Regression testing verifies that old functions operate correctly after the addition of new functions, or after any other changes to the existing system. This testing also answers the question, “Is it still working correctly?” The use of WSim for regression tests includes the following advantages:
•Scripts are repeatable. After the scripts are created, they can be reused many times until the tested functions are changed.
•WSim can be run automatically. Execution parameters and operator commands that control WSim operation, including ending the simulation after all of the test cases are completed, can be included in scripts.

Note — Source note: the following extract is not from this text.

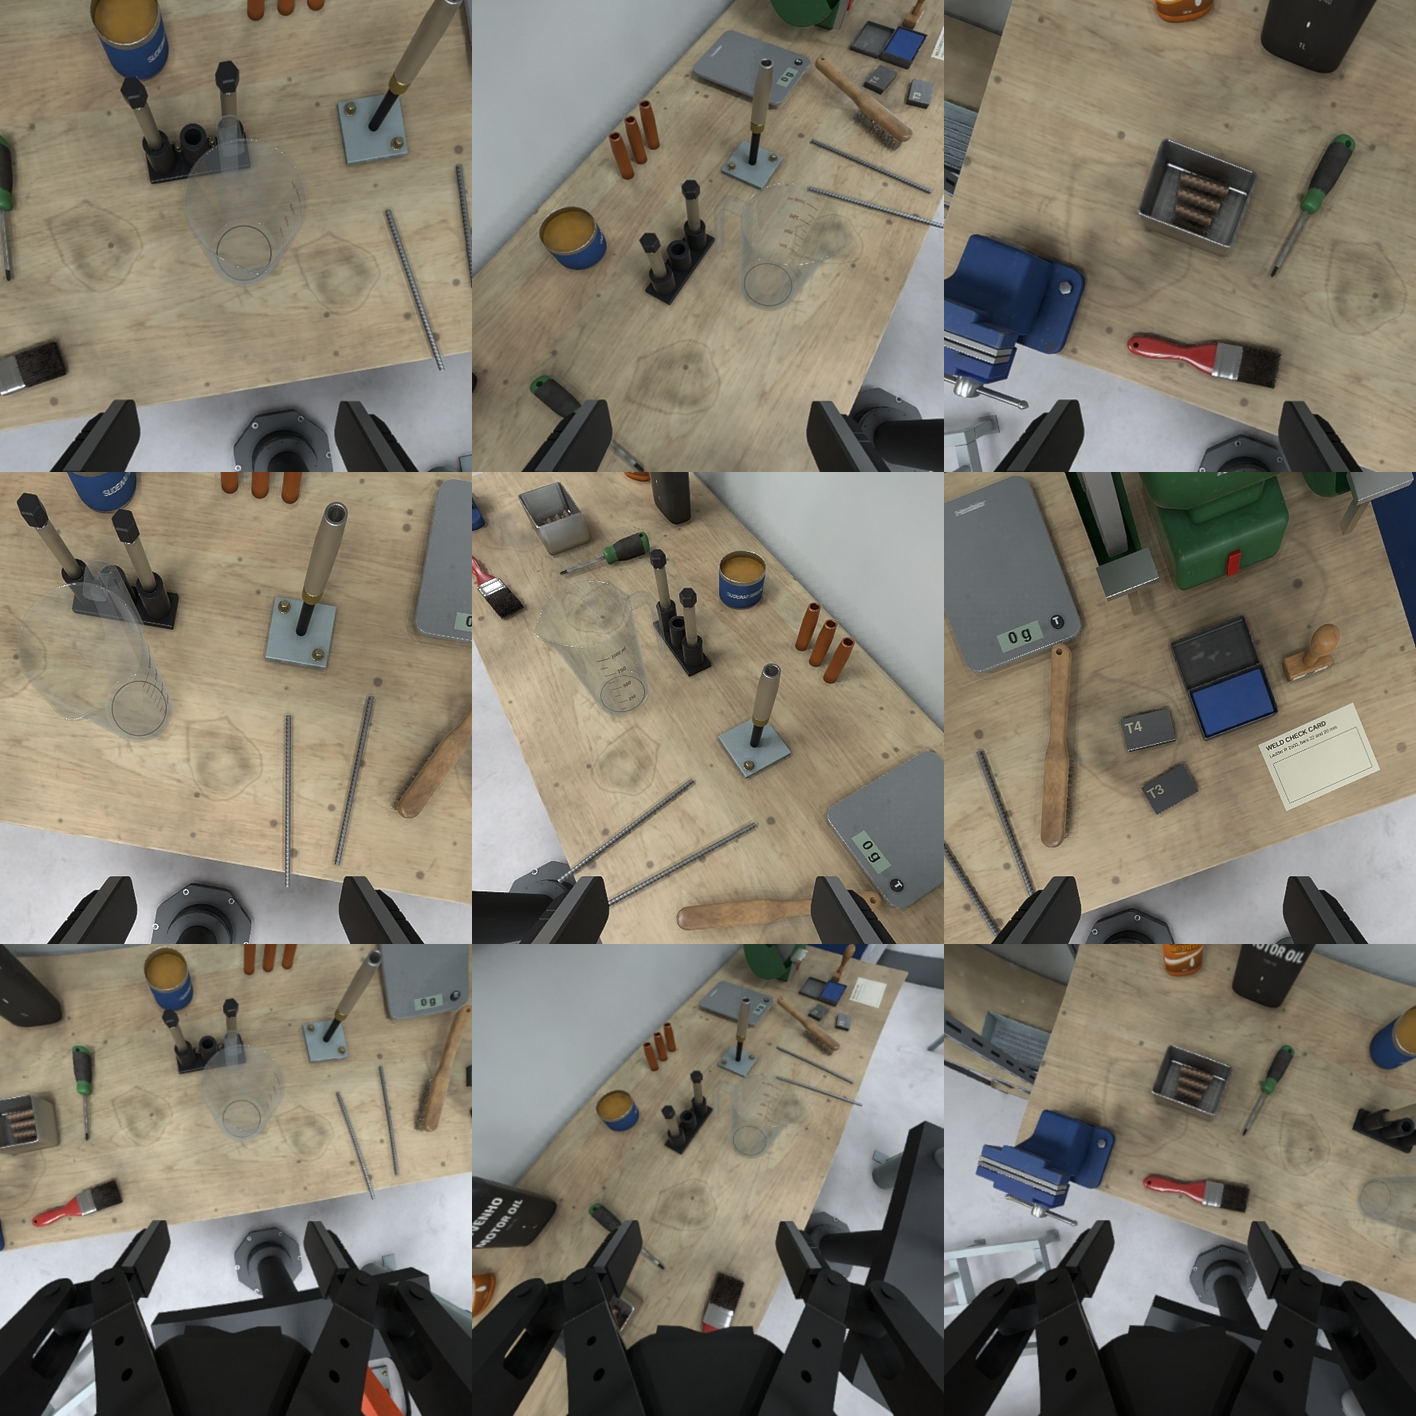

Performance testing includes taking measurements, changing parameters, and taking measurements again. It answers the question, “How well does it perform?” WSim can be used to report terminal response times and provides the possibility to create a controlled, repeatable transaction load for the system under test.
Stress testing is performed when you must find problems in interactions and resource contentions. By loading the system under test with high transaction rates, you can answer the question, “What will break first?” This type of test is almost impossible to conduct without a special tool. WSim can generate controlled message traffic at controlled rates.
Capacity planning helps to predict how the system under test behaves when new resources are brought online or when one or more of the existing resources are overused. This type of test helps to determine whether the system under test still performs adequately under predicted increased load. This test also answers the question, “What happens if this many resources are added?” WSim can drive the system under test with a higher than normal transaction rate and simulate more terminals or different types of terminals.
When performance, stress, and capacity planning tests are conducted, WSim should be run on a separate host from the system under test to avoid affecting the results.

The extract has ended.